Phonebook Fajitas (Rio Grande Valley, 1976)
Donald M. Lance
LanceDM at MISSOURI.EDU
Sun Jan 21 06:20:03 UTC 2001
Bapopik at AOL.COM wrote:
> "The Round-up Restaurant, now closed, in tiny Pharr, Texas, in the Rio Grande Valley is generally credited with having been the first establishment, in 1969, to put fajitas on its menu when it was just a drive-in eatery."
I grew up in the Valley, and I very much doubt that The Round-Up Restaurant was the first. What gringos world-wide know as fajitas are various kinds of meats seasoned with spices that generations of mamacitas and 'buelitas
have put on flank steaks (fajas) in feeding their families -- the tough meat in the muscles under the bellies of bovine critters.
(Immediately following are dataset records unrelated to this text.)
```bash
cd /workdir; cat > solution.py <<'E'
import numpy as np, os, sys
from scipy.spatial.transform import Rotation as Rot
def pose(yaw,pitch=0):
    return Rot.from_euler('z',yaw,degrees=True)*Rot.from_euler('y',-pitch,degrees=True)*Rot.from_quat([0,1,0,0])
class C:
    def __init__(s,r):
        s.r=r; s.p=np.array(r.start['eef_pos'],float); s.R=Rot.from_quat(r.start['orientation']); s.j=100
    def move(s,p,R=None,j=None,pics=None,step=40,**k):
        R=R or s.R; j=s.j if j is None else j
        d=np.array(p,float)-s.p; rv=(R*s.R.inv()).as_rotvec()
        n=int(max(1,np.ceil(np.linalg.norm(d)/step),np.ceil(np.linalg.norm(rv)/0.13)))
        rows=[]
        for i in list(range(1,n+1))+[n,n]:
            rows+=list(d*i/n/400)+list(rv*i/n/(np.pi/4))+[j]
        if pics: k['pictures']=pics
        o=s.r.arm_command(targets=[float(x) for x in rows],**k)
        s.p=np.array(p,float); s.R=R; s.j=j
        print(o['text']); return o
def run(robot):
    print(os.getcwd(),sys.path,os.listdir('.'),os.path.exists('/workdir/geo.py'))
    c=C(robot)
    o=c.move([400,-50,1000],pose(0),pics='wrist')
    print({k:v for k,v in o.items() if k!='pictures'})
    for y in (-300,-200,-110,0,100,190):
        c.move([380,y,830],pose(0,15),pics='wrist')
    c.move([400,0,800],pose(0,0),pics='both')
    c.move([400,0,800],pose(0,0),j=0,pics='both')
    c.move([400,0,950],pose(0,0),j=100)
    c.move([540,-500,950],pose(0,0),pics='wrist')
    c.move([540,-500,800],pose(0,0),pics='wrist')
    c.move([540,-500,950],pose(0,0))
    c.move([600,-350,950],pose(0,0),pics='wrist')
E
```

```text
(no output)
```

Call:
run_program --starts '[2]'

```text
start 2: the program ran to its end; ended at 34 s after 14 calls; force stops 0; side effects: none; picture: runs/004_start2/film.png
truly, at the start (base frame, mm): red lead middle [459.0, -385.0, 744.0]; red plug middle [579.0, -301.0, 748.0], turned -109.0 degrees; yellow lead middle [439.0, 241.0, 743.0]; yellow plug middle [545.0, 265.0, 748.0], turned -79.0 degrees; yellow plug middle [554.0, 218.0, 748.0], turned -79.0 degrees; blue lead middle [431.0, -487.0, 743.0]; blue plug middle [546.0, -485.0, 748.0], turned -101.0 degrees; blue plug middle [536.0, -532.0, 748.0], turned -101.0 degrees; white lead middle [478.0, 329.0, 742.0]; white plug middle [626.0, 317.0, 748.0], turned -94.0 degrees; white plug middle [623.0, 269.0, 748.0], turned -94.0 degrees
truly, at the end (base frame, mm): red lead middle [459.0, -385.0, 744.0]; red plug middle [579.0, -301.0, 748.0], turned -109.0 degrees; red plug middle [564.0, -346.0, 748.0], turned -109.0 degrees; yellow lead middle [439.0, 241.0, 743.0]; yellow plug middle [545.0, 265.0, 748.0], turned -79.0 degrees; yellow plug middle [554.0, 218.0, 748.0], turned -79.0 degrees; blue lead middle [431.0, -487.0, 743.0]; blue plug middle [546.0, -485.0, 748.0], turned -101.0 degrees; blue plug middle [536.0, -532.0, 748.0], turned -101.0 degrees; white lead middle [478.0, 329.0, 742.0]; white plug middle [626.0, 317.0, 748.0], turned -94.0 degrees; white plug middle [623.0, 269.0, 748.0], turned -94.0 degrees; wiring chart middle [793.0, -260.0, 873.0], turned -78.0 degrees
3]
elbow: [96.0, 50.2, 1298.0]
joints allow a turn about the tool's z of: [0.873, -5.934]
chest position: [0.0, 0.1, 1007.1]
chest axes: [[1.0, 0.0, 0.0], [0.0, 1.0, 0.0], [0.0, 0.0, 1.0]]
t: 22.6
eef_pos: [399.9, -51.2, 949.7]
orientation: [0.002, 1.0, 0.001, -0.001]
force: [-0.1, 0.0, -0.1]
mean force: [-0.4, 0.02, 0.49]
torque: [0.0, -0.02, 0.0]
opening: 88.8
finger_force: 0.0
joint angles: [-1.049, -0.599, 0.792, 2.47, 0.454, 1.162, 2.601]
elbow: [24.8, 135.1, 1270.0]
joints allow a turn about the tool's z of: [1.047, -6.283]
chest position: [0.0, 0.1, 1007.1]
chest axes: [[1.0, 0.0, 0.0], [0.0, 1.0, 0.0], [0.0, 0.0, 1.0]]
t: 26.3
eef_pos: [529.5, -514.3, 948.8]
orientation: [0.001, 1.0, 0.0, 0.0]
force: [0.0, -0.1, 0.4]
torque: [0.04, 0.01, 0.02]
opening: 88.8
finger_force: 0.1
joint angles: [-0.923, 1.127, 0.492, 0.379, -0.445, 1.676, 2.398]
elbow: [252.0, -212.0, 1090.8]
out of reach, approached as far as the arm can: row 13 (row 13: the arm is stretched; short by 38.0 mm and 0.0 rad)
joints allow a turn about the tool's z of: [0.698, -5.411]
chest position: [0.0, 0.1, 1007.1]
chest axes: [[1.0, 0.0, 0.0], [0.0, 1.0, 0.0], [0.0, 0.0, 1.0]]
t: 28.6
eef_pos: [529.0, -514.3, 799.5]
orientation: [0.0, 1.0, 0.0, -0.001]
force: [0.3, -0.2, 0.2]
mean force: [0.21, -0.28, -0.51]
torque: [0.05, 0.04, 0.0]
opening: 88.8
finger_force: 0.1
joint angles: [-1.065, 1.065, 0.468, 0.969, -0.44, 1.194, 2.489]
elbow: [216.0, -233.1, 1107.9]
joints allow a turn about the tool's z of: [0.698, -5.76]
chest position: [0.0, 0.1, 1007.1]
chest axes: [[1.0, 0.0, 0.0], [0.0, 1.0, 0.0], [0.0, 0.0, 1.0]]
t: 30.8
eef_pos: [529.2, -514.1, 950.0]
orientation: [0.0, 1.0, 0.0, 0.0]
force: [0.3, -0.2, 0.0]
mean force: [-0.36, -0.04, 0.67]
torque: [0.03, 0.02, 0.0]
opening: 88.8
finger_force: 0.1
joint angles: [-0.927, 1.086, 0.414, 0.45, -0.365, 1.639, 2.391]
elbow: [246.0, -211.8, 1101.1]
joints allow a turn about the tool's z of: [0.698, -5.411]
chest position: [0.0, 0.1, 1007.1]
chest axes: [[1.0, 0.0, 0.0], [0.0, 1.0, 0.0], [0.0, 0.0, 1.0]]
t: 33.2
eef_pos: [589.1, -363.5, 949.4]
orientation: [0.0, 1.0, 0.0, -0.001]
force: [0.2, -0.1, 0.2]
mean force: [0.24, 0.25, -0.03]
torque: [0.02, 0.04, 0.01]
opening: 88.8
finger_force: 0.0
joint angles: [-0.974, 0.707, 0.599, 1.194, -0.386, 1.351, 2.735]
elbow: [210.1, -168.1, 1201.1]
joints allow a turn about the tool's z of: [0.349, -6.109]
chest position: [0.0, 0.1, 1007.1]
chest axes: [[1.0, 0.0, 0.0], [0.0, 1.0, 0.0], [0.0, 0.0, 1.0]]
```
Butchers would give away the fajas covered with fat or sell them for a pittance, so this was
a good way for the poor to get a solid source of protein. In the 1950s one could get botana platters of fajitas in lots of eateries along the Texas border. After gringuification of this food item, butchers could sell flank
steaks for more $$$ and this traditional item was soon no longer a staple for less affluent families. "Chicken fajitas," in a "technical" sense, is a misnomer, because the fajas in a chicken's belly are so thin that they
wouldn't make much of a meal.
Anyway, Pharr was hardly "tiny" in 1969 -- rather, had a population more like 12 -15,000. The 1994 estimated population was 36,576. The 1990 population of Hidalgo County, where Pharr is located, was 383,545 in 1990 and is
now over 500,000.
Whoever credited The Round-Up with this "innovation" was certainly not the kind of researcher that we have in our own Barry Popik.